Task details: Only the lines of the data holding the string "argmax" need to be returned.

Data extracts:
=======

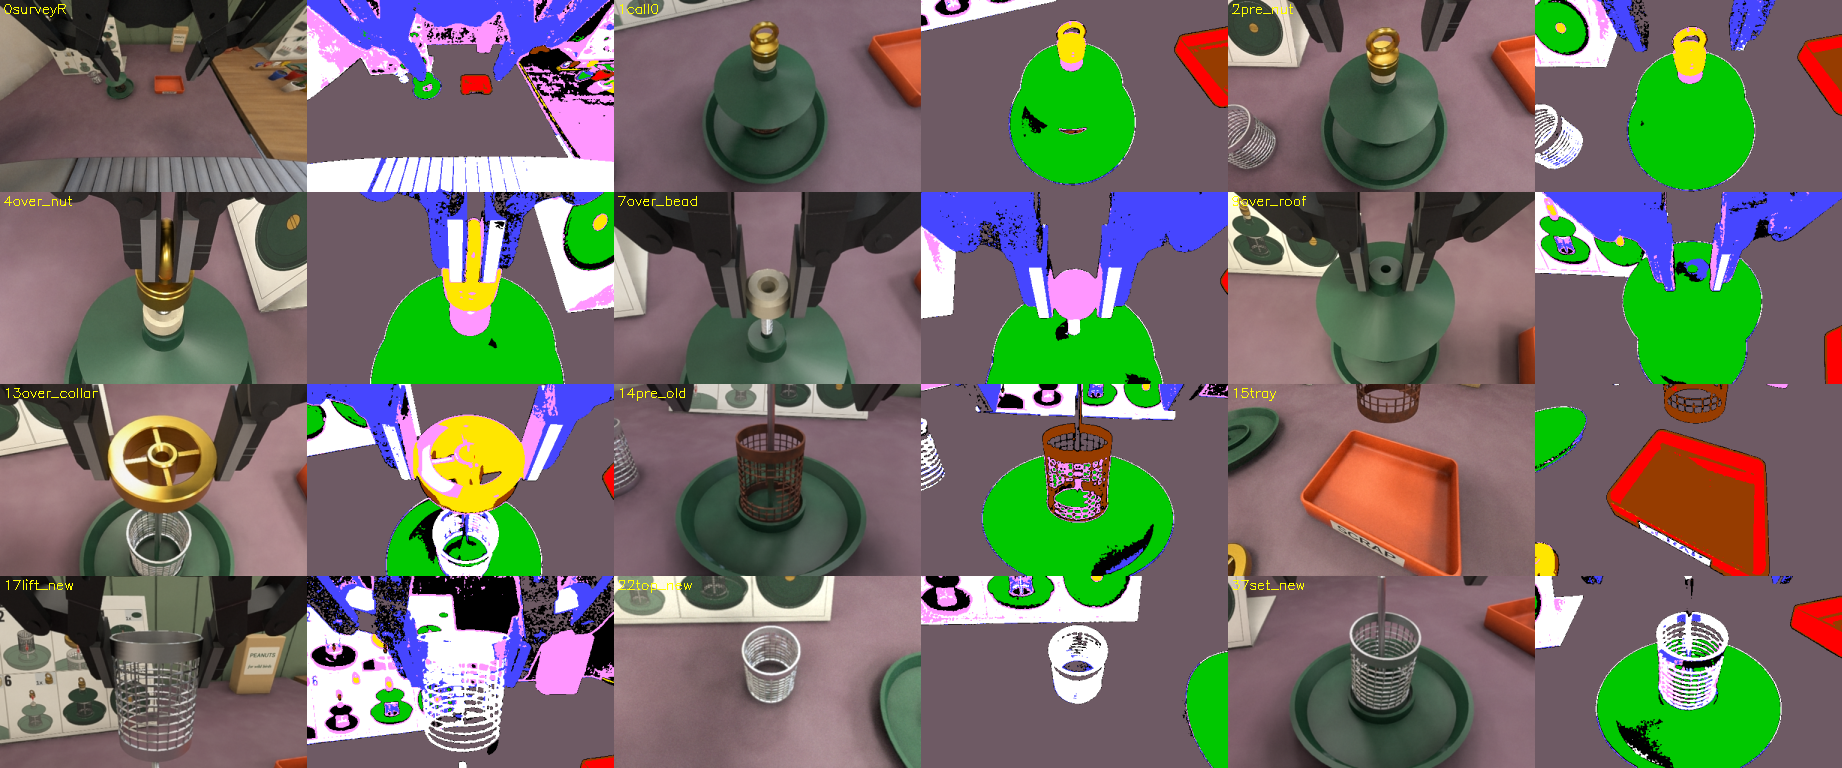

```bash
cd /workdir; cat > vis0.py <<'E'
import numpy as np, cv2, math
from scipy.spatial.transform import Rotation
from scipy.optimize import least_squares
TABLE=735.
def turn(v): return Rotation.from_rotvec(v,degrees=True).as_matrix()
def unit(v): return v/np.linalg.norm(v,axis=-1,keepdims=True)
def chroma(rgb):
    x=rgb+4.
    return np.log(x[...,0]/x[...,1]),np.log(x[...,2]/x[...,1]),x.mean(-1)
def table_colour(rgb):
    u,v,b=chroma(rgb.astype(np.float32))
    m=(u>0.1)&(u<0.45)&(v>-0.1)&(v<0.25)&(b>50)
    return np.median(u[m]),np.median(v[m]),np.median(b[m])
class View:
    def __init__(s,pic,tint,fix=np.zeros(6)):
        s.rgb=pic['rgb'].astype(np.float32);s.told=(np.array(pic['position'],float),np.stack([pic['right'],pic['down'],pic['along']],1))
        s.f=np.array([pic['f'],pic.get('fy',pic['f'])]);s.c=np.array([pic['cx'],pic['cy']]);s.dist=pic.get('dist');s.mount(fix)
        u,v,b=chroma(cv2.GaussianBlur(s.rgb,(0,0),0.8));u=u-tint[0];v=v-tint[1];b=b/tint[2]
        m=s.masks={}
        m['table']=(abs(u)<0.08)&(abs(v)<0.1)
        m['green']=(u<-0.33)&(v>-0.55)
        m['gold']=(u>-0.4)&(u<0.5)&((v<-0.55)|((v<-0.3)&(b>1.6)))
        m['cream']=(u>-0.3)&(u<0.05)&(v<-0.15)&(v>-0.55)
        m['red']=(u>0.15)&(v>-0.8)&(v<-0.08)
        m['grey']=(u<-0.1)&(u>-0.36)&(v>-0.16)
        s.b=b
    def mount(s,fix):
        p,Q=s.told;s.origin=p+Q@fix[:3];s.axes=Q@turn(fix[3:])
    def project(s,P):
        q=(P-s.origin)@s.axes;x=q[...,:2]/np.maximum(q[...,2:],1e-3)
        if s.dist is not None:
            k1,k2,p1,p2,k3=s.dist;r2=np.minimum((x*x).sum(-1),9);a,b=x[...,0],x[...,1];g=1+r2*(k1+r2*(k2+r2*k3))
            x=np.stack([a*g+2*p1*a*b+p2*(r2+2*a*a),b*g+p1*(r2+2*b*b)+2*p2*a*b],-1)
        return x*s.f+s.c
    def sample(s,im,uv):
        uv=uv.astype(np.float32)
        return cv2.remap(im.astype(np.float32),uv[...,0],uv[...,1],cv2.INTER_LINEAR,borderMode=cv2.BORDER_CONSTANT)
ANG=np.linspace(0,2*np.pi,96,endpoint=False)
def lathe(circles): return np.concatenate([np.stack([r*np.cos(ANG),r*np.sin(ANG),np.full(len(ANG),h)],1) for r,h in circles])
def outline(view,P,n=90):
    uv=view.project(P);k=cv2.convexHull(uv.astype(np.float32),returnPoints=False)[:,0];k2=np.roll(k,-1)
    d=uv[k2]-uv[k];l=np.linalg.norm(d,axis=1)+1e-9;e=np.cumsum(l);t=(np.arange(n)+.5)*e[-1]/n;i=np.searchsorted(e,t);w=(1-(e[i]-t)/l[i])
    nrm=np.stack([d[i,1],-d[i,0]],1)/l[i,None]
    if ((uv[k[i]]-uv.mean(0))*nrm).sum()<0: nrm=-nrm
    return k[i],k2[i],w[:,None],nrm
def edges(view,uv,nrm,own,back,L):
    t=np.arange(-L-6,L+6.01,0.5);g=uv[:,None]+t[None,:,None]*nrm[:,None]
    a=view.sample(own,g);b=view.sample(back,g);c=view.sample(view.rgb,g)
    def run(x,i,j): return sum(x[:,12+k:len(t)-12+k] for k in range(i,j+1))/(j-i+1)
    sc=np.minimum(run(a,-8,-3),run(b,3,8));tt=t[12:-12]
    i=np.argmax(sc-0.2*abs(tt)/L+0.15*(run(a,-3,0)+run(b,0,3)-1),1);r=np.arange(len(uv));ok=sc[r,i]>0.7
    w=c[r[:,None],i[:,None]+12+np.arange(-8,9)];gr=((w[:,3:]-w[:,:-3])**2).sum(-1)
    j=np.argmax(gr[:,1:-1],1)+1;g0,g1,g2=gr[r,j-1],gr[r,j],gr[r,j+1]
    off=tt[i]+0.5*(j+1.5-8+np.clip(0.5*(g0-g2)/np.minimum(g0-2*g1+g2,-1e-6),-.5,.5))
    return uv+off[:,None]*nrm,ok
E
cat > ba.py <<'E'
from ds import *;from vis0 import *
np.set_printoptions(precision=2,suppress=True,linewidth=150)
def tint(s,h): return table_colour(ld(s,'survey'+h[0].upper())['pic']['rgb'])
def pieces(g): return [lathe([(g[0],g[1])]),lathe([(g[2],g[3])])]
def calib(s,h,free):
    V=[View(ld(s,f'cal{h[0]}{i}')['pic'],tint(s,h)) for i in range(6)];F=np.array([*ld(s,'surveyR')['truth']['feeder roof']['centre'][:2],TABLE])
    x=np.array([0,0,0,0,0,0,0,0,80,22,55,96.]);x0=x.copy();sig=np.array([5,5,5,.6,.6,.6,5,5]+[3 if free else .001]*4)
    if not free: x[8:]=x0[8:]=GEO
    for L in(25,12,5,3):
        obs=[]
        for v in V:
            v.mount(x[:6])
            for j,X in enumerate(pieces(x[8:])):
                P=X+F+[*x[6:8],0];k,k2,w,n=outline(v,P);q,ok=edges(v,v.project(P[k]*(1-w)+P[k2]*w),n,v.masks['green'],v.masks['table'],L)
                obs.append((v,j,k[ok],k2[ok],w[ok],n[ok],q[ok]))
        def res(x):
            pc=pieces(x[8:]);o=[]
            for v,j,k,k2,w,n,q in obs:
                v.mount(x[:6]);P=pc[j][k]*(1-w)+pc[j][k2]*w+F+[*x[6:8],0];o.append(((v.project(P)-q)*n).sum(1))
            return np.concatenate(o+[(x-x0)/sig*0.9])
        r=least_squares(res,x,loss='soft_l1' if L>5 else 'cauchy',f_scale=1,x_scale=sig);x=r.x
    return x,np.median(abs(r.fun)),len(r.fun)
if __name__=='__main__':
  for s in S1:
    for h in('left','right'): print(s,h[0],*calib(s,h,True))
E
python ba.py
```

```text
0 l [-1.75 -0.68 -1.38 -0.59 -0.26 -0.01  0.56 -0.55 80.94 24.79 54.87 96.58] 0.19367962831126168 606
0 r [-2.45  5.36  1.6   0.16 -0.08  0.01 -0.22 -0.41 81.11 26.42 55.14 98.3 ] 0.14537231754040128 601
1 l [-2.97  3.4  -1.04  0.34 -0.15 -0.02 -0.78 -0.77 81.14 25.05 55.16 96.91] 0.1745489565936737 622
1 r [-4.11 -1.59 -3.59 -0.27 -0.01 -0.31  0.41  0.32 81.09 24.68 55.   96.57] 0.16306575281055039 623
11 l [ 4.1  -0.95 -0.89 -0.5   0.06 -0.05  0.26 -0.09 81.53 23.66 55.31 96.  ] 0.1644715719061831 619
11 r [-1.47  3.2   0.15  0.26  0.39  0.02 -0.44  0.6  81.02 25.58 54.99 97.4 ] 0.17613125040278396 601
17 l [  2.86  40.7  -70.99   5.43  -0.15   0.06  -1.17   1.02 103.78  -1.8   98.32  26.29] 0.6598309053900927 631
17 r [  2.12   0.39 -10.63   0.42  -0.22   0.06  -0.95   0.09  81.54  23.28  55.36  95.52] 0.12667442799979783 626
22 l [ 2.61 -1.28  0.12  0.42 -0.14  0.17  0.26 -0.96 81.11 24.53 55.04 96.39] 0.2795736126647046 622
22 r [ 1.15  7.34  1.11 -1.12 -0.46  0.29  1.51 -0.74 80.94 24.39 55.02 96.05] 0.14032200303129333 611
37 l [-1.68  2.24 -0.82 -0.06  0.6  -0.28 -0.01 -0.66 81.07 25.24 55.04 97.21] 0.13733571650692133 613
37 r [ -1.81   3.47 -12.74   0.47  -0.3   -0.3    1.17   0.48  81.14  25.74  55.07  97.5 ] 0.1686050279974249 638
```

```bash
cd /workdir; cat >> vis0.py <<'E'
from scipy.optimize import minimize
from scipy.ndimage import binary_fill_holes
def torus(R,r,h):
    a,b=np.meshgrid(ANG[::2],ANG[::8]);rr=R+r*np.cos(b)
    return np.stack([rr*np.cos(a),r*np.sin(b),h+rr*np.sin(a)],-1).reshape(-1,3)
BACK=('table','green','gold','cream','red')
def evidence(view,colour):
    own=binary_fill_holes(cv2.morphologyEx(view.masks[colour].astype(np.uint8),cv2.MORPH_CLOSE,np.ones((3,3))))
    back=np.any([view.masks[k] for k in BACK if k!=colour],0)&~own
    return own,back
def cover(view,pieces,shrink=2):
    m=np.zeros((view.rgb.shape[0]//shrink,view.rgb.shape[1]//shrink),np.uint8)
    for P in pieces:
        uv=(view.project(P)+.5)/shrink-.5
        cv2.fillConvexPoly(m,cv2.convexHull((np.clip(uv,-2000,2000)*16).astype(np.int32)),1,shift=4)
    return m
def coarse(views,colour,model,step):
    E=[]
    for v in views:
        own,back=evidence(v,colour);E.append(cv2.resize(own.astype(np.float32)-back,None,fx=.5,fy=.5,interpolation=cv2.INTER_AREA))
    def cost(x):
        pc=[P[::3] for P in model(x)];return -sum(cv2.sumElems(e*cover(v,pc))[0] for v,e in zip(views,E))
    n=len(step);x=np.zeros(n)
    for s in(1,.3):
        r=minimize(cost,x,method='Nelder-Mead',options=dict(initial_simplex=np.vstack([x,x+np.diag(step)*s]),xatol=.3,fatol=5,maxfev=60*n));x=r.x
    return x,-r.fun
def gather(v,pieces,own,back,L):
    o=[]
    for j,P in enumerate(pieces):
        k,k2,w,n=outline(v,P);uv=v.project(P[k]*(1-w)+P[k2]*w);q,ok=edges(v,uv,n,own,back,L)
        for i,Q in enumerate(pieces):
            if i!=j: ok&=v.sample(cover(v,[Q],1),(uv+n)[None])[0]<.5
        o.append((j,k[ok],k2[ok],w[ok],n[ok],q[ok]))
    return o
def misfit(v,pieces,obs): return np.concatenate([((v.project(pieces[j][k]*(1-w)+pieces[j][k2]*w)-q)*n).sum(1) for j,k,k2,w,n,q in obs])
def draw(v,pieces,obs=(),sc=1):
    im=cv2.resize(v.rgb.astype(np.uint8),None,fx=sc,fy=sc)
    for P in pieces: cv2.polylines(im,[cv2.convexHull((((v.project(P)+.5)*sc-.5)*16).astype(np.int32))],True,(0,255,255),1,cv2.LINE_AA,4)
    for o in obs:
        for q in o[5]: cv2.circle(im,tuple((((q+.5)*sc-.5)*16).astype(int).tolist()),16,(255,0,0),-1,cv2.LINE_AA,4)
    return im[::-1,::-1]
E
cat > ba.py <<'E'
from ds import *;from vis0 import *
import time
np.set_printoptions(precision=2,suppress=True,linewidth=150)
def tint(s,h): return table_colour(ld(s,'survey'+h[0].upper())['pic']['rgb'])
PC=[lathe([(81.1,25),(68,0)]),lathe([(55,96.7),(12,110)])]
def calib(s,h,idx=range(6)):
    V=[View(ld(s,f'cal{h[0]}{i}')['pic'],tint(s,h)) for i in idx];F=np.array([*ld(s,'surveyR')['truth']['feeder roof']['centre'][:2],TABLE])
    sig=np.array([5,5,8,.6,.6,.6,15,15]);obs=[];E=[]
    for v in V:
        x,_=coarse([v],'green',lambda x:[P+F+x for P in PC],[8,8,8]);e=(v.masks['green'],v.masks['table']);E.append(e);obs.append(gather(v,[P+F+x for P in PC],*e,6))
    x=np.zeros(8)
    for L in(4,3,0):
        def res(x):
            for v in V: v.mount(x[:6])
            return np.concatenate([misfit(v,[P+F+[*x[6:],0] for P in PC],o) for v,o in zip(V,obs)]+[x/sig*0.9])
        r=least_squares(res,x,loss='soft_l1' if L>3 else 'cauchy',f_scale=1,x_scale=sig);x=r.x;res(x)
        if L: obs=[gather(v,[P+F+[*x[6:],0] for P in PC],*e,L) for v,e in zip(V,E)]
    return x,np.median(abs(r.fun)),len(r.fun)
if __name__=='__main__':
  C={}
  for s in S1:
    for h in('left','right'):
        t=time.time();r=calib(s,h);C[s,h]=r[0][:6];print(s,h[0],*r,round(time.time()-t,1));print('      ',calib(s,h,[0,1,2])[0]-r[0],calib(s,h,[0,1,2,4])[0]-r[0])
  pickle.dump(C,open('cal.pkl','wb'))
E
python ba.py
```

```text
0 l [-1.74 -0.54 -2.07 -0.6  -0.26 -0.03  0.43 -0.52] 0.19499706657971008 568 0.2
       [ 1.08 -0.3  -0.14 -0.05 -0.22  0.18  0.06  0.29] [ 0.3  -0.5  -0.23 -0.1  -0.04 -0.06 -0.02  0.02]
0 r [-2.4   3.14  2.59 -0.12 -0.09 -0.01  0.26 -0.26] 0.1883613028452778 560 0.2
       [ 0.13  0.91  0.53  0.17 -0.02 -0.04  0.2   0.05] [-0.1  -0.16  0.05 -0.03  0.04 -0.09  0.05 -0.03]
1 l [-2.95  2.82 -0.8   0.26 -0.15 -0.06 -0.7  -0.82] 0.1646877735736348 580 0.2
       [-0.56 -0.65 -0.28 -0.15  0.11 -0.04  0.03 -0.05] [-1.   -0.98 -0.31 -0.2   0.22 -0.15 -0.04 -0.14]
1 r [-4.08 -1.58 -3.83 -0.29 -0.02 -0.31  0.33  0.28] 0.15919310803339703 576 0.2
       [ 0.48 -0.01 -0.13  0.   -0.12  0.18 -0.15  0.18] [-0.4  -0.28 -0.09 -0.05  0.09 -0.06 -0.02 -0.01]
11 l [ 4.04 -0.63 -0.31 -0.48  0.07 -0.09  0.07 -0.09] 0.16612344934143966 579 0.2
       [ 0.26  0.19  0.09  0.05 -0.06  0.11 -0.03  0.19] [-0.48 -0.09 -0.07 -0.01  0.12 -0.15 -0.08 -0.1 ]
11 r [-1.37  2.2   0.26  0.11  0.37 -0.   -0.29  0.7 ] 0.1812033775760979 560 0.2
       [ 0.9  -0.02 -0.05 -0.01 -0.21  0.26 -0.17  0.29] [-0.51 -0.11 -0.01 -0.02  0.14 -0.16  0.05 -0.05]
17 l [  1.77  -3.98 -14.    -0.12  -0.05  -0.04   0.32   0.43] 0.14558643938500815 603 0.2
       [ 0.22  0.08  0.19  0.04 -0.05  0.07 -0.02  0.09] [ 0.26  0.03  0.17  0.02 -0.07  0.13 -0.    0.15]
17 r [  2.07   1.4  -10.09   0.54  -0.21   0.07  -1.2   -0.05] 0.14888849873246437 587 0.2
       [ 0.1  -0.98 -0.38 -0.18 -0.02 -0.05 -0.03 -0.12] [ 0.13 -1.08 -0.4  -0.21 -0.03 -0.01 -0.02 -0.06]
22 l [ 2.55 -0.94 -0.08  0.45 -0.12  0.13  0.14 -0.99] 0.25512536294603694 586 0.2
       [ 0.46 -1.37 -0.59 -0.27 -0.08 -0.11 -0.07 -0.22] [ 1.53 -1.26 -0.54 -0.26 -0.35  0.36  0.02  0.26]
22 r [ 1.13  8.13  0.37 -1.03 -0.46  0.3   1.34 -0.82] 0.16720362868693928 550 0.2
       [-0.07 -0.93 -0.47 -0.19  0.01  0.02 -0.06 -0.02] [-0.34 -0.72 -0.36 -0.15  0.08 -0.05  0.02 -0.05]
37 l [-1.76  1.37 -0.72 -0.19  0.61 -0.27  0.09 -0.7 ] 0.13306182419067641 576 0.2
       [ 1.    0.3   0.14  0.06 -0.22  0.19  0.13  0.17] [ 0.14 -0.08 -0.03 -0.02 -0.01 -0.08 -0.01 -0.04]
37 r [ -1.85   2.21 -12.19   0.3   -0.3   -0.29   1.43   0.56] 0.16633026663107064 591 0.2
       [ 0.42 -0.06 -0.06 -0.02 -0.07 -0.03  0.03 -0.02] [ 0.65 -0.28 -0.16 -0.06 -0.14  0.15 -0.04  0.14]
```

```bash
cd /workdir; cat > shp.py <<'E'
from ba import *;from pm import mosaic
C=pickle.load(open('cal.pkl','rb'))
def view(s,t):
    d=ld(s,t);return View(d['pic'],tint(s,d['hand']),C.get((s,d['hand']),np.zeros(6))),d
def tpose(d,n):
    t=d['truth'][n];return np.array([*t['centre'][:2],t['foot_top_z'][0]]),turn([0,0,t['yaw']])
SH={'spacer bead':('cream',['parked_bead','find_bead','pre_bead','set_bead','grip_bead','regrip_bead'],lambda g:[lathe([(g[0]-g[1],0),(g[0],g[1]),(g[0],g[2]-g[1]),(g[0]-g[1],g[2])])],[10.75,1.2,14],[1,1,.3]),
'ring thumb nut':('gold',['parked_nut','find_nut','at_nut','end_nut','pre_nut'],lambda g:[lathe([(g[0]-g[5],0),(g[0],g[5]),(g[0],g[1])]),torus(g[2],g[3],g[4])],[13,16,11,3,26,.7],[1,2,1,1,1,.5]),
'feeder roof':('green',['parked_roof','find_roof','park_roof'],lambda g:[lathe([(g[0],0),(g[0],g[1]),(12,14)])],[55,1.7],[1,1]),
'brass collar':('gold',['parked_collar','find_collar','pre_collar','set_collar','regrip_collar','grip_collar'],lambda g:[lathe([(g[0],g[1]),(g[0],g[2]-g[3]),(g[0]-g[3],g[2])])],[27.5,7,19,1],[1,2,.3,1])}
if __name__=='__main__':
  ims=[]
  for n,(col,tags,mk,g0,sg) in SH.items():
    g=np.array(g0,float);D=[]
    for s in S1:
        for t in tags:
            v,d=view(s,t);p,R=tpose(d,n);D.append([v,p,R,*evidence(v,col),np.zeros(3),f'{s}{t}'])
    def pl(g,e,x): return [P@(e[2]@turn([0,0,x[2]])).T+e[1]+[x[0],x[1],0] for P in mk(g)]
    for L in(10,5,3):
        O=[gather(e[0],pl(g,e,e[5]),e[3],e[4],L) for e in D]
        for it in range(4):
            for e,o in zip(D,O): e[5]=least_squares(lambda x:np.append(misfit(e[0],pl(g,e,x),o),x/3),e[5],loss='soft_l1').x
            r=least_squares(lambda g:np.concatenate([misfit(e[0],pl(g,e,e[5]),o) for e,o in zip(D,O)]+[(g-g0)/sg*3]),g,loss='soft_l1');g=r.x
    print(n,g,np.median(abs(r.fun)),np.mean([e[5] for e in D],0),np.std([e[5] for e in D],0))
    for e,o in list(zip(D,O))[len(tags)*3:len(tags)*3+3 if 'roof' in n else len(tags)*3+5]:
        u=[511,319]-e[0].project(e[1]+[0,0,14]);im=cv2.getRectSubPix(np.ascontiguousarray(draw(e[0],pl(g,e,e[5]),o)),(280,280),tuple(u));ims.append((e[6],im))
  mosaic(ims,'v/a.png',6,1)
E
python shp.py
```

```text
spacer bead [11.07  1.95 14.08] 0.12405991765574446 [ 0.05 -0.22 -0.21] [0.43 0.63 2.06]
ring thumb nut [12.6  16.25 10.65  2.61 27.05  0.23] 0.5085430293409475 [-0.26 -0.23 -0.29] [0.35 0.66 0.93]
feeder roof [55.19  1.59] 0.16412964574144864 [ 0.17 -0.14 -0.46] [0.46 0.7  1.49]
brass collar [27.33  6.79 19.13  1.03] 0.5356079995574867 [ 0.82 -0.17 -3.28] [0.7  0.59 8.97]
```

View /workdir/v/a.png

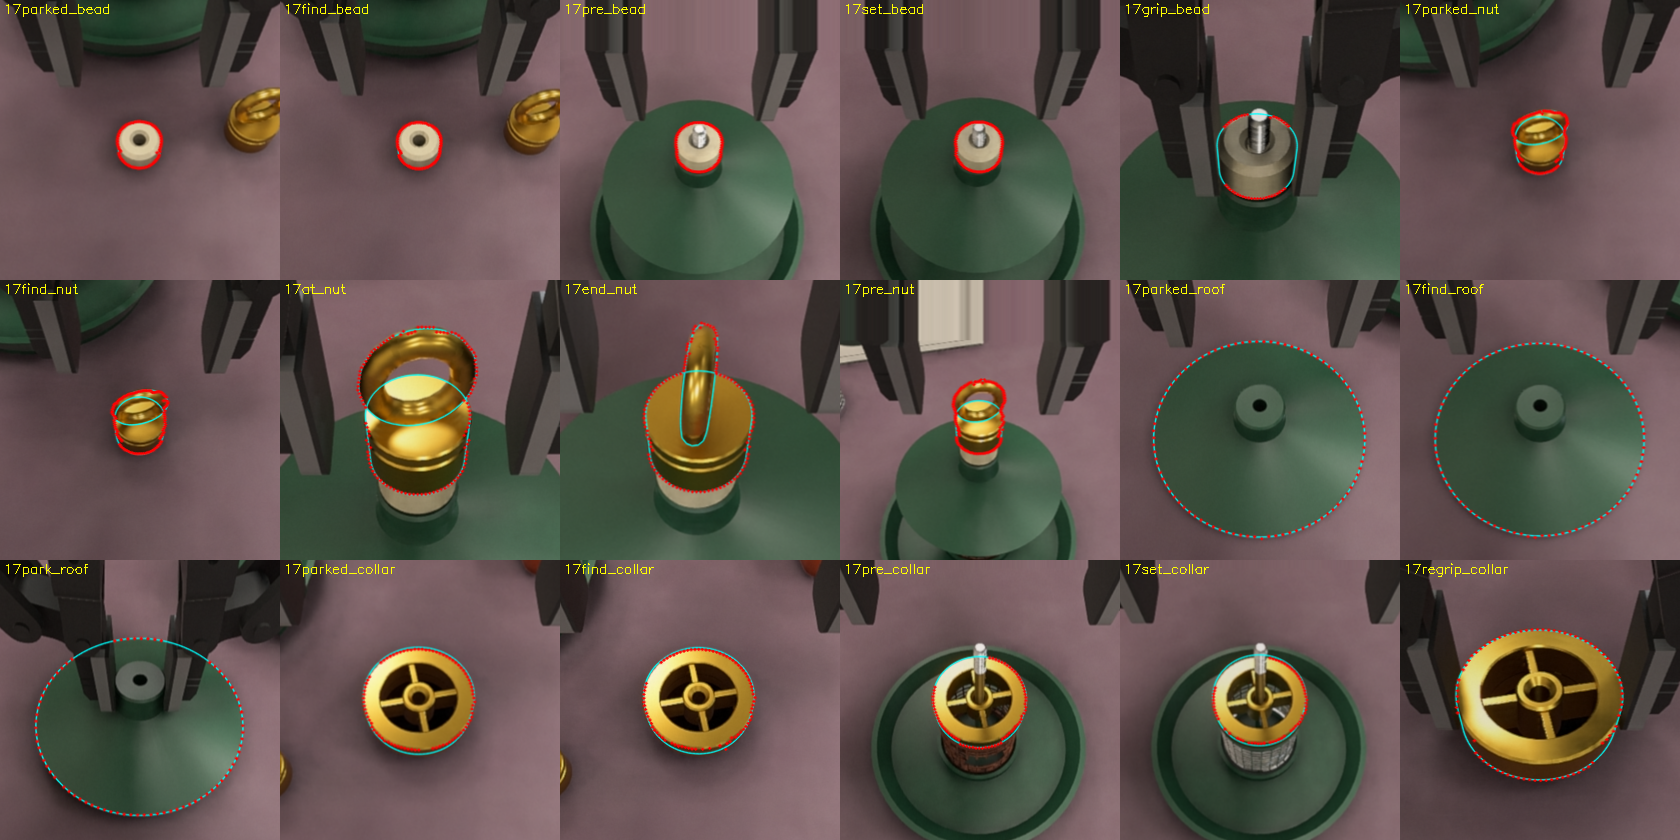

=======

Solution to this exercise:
    i=np.argmax(sc-0.2*abs(tt)/L+0.15*(run(a,-3,0)+run(b,0,3)-1),1);r=np.arange(len(uv));ok=sc[r,i]>0.7
    j=np.argmax(gr[:,1:-1],1)+1;g0,g1,g2=gr[r,j-1],gr[r,j],gr[r,j+1]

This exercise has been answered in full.